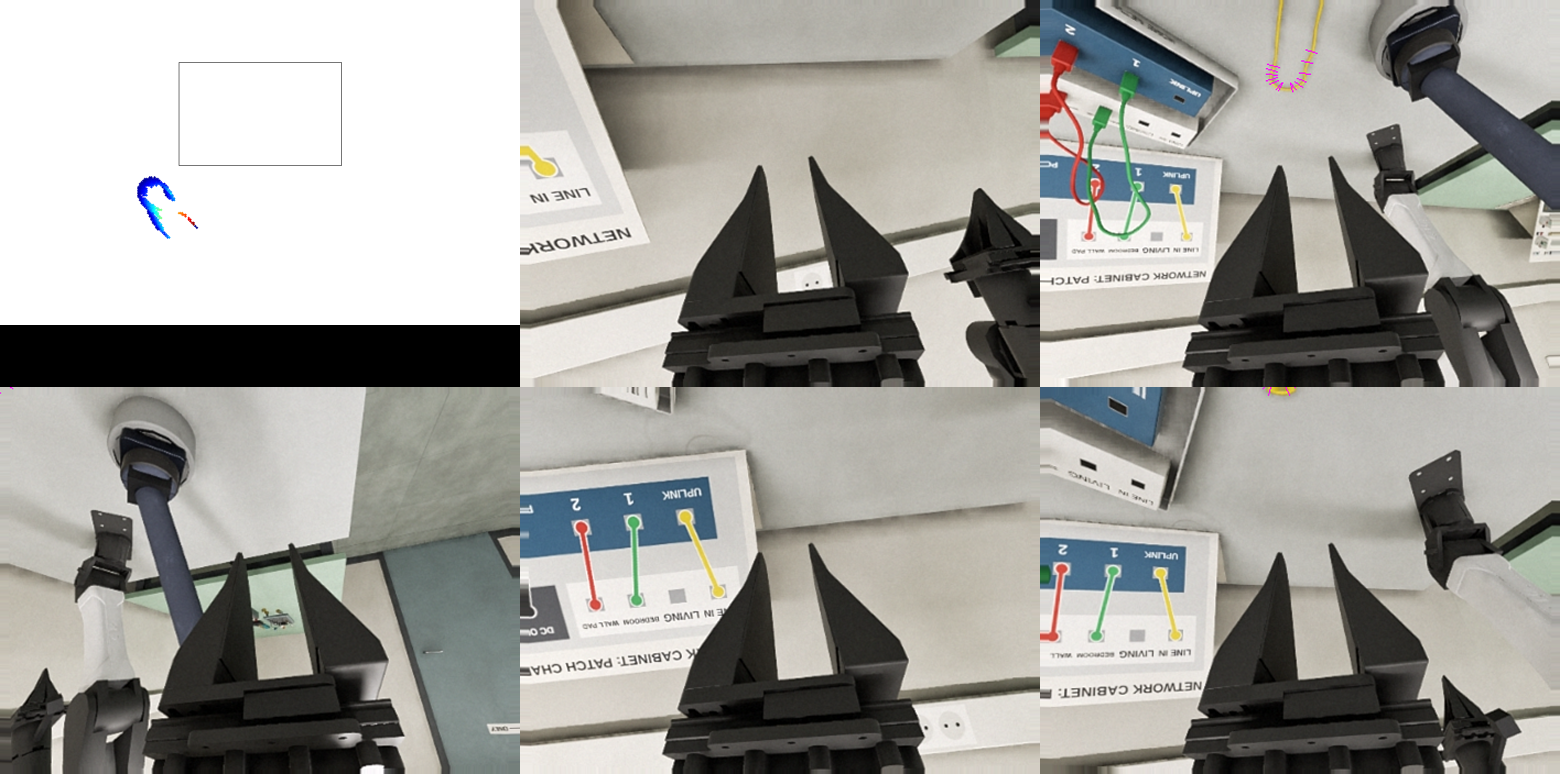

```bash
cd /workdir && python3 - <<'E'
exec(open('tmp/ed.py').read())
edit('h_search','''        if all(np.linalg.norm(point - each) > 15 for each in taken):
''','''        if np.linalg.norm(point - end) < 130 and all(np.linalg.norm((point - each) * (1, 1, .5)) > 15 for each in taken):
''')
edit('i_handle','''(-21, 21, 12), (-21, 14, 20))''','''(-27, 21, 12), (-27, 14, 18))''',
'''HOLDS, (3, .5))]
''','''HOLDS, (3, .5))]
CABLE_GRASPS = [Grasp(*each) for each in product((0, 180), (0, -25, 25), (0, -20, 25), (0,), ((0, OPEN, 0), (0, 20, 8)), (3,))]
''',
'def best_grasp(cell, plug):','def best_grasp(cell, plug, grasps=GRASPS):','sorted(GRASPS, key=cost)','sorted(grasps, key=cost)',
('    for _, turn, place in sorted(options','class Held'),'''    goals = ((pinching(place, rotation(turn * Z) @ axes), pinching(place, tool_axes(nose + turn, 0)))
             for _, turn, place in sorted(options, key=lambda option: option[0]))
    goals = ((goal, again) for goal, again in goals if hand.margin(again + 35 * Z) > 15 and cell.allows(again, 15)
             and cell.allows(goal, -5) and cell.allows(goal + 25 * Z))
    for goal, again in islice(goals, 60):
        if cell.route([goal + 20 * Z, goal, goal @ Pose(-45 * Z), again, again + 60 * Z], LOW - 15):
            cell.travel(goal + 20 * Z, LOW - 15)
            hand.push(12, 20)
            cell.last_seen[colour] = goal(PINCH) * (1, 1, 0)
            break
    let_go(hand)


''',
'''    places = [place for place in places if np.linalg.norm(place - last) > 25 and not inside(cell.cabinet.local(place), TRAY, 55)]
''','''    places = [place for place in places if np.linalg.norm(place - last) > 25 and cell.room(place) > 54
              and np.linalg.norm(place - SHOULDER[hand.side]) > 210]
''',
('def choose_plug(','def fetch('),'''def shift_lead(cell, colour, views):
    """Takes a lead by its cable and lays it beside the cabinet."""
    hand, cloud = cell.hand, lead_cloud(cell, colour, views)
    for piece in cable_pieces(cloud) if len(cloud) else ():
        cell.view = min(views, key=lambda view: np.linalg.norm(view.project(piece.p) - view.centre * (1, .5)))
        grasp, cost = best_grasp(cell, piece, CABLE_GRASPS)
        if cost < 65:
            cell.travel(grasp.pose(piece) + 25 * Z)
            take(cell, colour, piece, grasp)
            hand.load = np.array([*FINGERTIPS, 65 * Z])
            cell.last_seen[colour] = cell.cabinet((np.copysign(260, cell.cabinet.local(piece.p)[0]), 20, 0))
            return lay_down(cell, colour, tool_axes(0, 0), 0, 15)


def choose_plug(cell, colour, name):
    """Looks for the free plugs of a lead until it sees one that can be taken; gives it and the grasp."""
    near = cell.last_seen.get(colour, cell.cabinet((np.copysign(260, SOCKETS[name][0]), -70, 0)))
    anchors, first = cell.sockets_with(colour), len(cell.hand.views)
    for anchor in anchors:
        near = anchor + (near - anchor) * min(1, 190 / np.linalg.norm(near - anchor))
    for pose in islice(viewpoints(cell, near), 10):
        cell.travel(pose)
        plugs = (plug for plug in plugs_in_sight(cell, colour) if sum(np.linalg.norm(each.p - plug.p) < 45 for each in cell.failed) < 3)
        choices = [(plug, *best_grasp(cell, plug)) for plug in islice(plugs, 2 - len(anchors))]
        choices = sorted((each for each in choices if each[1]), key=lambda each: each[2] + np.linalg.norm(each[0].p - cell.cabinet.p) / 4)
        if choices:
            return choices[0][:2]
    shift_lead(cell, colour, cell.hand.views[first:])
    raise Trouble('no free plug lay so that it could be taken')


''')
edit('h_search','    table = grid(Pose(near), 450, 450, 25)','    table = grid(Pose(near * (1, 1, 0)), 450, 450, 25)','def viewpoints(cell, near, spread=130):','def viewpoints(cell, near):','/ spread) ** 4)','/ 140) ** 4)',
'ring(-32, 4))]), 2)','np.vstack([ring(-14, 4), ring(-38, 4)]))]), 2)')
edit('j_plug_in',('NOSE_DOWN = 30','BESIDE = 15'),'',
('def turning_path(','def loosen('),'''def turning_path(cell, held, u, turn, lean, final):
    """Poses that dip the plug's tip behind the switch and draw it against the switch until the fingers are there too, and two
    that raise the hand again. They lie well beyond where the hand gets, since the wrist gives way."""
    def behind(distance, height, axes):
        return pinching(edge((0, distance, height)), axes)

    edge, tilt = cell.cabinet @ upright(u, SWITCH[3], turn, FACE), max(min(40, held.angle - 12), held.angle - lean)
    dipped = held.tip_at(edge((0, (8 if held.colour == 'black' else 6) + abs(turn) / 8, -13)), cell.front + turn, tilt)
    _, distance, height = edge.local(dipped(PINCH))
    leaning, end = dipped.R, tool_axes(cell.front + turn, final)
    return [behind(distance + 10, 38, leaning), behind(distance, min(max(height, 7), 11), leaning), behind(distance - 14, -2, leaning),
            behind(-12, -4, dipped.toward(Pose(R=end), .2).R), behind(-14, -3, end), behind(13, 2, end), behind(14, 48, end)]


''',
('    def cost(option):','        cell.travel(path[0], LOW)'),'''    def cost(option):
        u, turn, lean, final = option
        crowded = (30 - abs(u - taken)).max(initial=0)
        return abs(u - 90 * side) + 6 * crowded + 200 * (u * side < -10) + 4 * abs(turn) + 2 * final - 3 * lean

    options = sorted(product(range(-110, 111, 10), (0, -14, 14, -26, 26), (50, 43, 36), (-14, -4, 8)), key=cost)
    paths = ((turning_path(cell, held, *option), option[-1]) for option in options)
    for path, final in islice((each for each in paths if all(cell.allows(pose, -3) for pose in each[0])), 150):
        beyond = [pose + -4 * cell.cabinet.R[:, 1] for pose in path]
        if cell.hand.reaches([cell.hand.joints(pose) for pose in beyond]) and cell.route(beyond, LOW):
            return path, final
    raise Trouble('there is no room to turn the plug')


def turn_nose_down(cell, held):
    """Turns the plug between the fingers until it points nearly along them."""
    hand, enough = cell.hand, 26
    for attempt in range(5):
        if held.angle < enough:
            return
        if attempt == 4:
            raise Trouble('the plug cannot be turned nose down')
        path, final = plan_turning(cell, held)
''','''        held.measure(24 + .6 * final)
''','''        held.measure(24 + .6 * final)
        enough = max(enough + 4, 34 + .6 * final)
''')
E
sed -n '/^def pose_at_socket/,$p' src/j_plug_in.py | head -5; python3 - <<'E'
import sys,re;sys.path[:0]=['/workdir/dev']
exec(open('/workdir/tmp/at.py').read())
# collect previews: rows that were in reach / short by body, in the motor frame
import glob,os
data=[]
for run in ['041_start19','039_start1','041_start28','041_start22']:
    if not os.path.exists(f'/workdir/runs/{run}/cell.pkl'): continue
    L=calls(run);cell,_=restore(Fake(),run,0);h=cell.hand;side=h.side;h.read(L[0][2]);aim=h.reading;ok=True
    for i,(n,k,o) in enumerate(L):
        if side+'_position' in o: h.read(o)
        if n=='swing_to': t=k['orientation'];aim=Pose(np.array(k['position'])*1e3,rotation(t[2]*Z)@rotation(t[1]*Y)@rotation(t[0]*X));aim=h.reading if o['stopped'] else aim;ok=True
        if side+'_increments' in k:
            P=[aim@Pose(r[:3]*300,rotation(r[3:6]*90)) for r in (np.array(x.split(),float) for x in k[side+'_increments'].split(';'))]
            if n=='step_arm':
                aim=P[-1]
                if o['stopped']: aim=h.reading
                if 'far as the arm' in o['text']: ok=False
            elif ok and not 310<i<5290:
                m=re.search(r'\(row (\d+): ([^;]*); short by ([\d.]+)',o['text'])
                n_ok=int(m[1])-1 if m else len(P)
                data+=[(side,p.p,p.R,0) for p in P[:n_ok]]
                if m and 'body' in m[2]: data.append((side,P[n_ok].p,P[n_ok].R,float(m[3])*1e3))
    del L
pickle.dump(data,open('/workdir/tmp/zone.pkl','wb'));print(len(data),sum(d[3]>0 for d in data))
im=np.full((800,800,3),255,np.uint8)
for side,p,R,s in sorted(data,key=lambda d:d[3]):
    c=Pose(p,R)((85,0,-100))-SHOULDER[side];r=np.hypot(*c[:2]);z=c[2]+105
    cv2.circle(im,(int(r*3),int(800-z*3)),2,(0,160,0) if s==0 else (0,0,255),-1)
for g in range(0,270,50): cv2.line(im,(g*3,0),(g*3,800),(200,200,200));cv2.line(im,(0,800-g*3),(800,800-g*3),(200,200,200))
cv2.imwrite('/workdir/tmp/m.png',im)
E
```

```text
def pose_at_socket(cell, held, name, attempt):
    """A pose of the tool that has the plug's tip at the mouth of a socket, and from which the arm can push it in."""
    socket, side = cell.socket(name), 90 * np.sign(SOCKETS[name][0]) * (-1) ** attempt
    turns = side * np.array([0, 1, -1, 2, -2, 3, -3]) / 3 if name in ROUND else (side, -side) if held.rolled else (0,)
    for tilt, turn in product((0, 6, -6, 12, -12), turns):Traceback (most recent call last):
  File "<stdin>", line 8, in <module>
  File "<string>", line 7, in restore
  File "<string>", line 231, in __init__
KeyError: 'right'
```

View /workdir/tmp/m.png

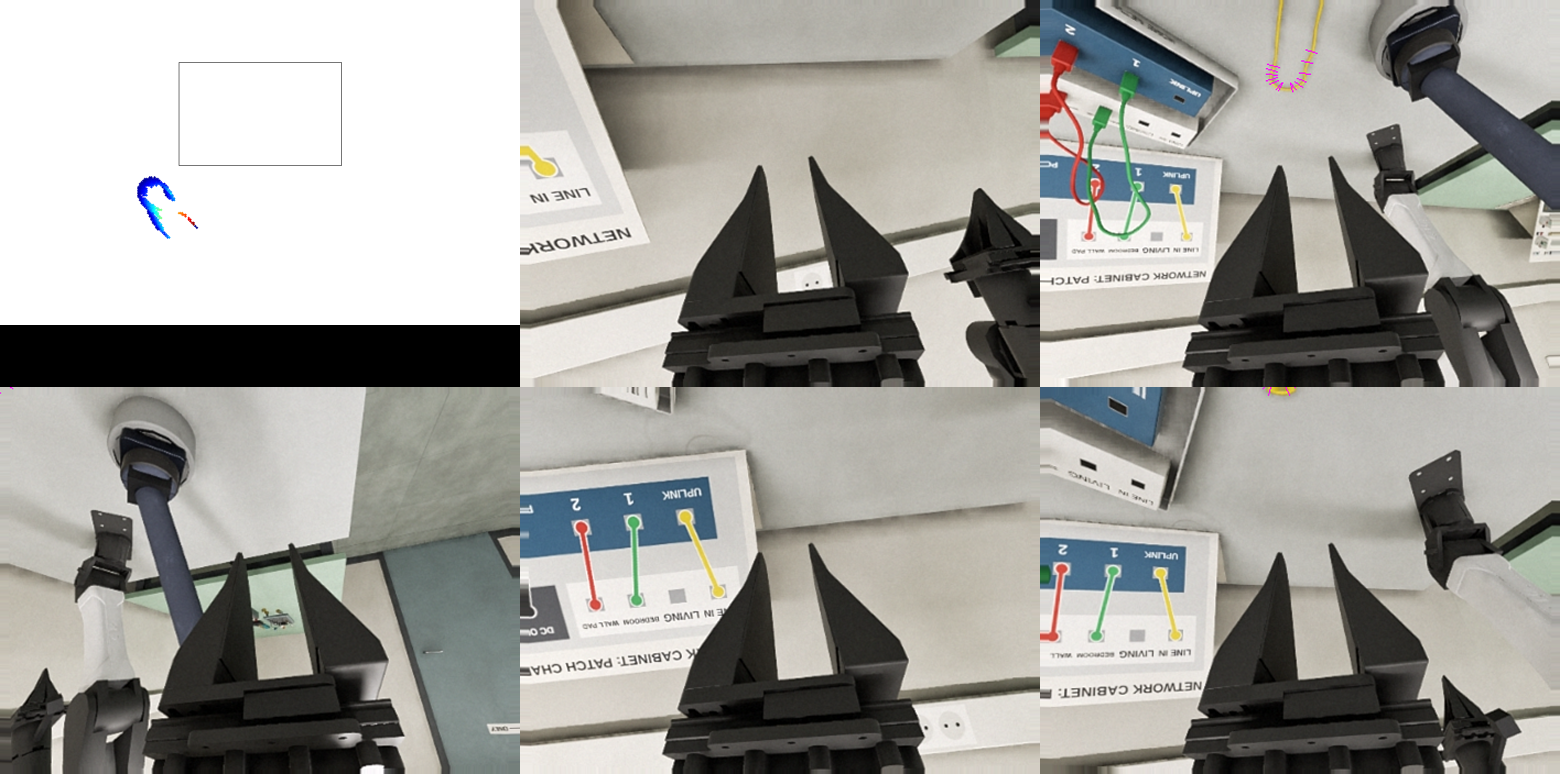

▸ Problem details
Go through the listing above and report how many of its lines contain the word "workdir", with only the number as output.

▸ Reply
7